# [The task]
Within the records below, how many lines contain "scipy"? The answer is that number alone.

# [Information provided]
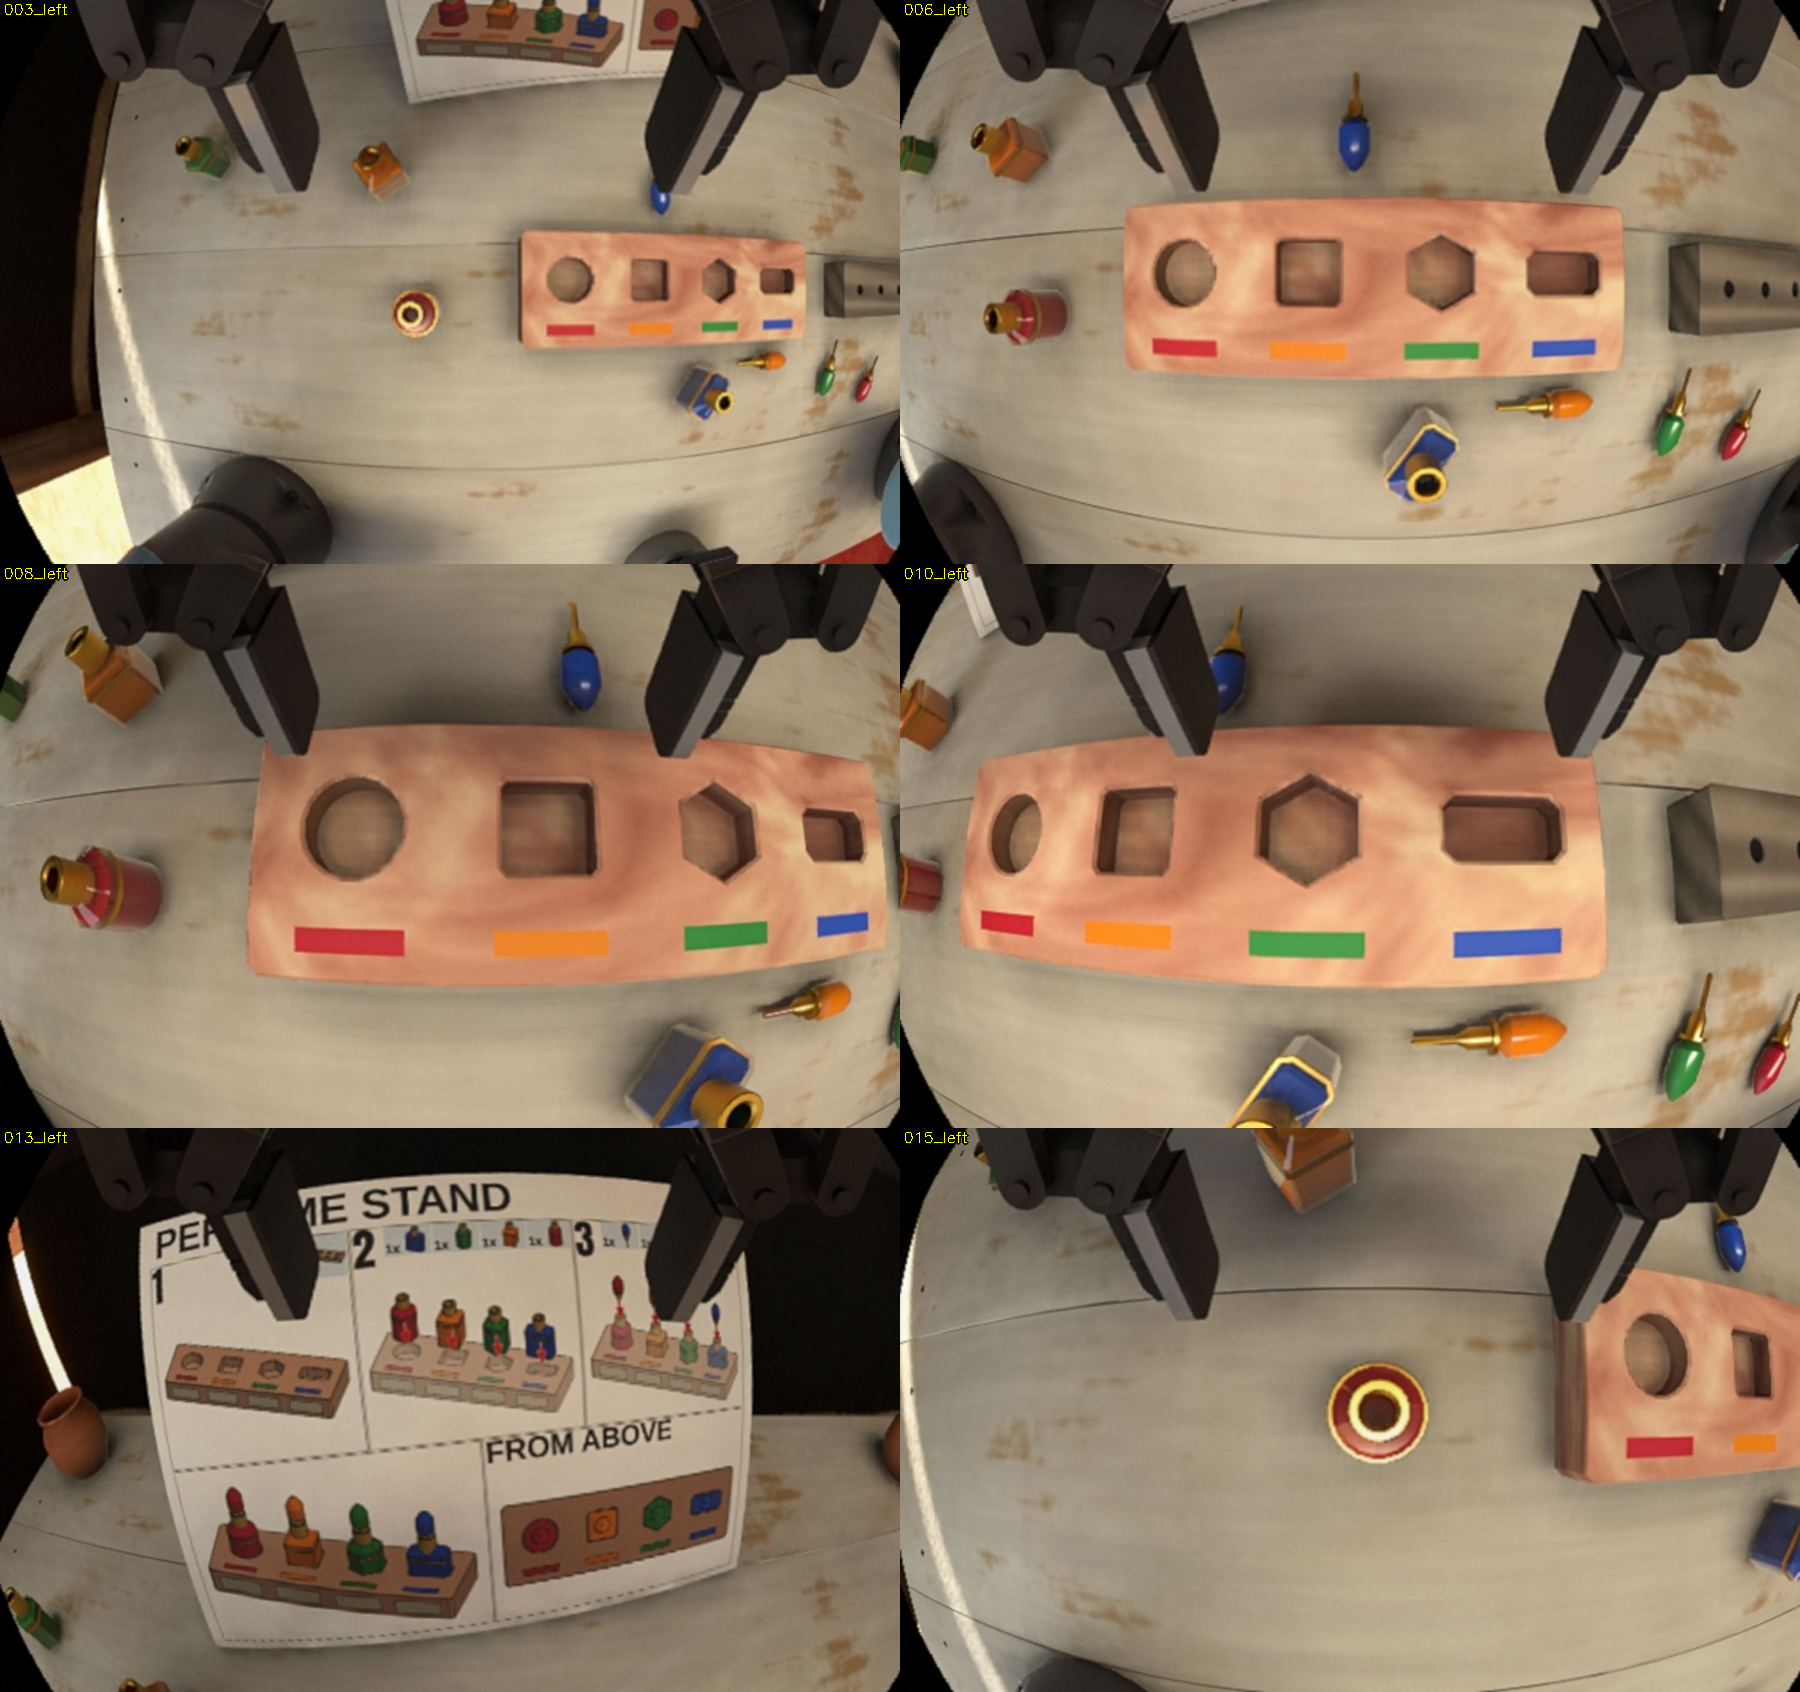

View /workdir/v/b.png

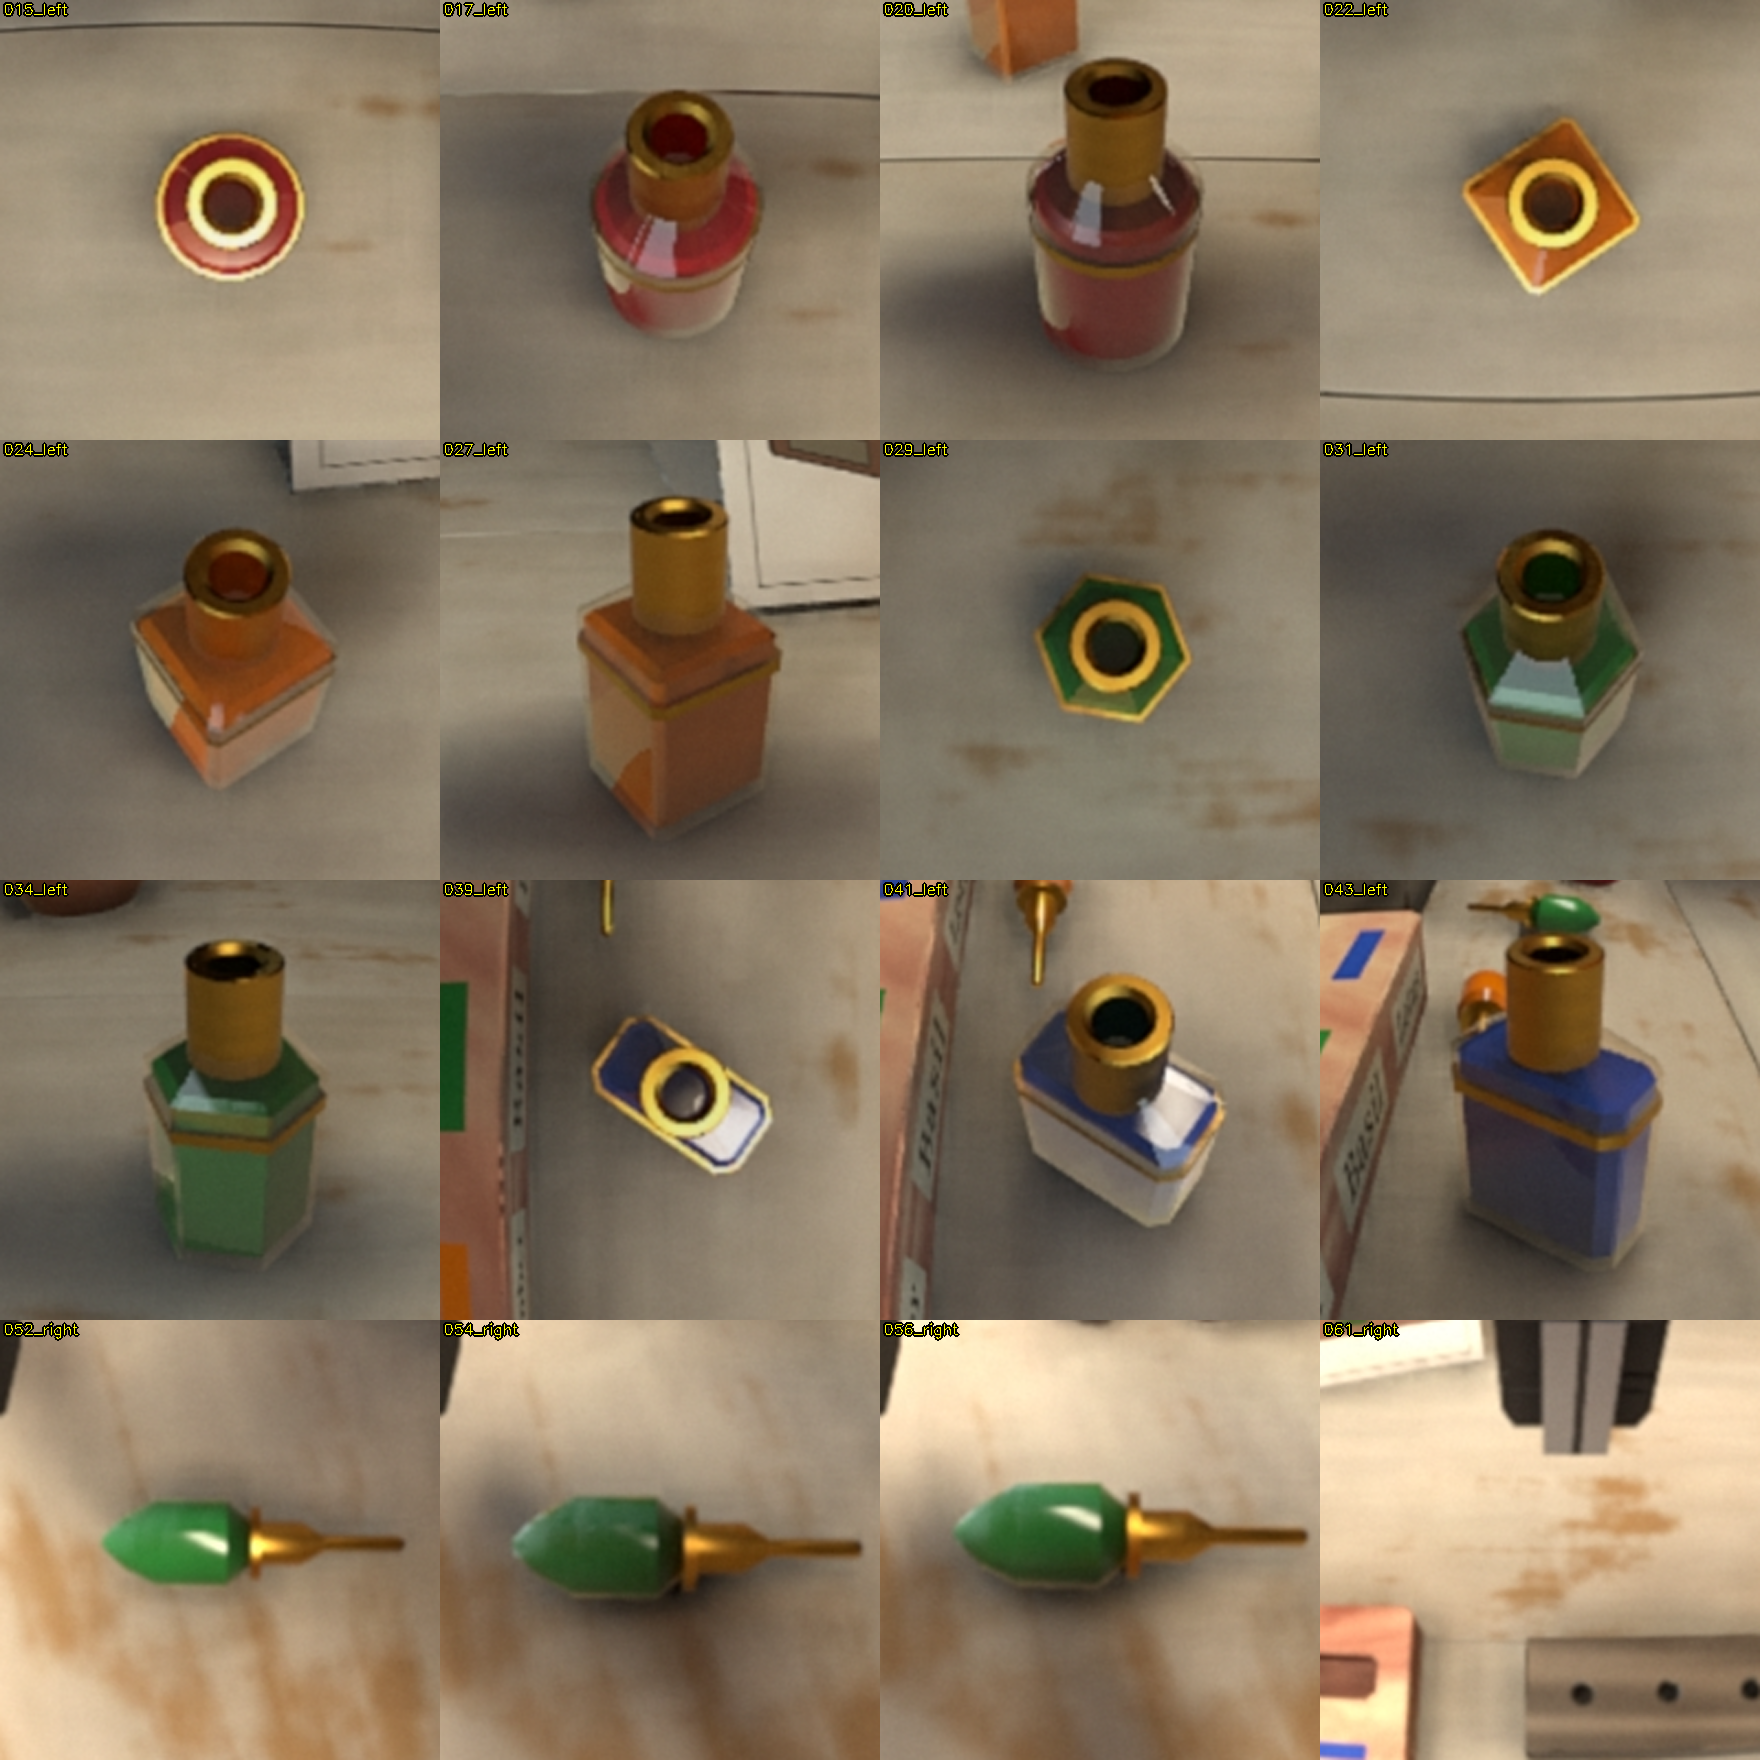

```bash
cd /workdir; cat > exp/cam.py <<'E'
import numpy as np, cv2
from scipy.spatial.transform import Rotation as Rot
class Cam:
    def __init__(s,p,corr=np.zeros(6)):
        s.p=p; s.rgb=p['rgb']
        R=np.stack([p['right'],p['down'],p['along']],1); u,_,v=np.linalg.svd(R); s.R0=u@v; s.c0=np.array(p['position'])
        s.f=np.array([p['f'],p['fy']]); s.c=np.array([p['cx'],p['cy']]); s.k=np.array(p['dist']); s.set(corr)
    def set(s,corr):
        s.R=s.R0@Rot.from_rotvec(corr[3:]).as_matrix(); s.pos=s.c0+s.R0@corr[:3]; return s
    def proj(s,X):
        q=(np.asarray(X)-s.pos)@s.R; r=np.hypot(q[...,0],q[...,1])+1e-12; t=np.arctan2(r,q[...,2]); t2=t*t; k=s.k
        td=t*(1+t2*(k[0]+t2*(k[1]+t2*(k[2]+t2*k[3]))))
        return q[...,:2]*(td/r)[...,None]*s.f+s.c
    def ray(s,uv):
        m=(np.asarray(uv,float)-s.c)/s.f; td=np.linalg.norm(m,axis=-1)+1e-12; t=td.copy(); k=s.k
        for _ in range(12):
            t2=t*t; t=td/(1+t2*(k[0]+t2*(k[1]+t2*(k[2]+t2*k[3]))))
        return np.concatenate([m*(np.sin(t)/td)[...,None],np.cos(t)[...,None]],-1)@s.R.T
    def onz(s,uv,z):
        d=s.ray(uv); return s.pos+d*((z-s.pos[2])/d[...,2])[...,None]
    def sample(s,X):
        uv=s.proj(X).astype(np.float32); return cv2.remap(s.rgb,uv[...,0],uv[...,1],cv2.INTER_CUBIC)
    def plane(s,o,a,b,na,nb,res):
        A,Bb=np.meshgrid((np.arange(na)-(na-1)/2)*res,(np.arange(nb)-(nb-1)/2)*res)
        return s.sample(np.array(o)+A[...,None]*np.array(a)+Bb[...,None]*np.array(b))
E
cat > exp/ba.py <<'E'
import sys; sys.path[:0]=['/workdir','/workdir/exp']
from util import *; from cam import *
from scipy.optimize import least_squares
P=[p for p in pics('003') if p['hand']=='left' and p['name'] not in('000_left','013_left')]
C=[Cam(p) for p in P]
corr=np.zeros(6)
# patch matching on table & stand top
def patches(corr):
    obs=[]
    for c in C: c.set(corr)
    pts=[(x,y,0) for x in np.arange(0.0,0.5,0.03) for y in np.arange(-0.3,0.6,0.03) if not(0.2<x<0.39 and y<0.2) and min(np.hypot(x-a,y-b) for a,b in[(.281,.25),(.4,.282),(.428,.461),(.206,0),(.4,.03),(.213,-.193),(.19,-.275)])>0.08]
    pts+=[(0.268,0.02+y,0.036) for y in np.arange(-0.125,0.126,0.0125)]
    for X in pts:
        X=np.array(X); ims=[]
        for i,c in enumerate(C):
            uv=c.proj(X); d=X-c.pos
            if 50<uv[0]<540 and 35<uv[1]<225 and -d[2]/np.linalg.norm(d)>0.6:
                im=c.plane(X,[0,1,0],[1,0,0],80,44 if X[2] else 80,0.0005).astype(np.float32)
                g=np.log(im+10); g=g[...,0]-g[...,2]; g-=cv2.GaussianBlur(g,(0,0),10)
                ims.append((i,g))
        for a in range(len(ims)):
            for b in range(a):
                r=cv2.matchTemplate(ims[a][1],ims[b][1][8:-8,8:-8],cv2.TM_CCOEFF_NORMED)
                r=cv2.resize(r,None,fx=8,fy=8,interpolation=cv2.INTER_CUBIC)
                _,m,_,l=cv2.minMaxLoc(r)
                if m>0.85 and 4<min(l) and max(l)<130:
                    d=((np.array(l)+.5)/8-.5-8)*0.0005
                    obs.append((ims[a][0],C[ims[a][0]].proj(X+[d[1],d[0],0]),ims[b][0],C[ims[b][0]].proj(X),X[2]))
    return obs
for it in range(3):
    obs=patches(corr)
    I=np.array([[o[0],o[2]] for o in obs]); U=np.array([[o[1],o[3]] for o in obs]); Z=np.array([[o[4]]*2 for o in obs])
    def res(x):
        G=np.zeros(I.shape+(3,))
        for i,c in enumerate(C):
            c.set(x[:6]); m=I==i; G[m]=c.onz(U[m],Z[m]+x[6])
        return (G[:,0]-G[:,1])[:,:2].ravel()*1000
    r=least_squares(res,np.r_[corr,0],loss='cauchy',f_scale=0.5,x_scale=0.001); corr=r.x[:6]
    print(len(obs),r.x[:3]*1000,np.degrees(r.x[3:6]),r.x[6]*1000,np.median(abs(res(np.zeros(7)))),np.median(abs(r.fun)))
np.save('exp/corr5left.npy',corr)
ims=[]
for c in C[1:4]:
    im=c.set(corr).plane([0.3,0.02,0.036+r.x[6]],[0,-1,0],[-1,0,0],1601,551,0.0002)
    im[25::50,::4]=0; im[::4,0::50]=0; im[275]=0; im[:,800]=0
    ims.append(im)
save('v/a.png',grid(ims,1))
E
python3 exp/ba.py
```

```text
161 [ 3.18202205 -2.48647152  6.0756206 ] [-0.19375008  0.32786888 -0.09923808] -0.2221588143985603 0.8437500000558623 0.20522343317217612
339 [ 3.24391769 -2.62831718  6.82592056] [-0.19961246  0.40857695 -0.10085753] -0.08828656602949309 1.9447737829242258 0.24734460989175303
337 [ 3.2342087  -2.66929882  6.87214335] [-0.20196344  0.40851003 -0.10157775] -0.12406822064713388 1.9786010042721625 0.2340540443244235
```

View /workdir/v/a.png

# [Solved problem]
2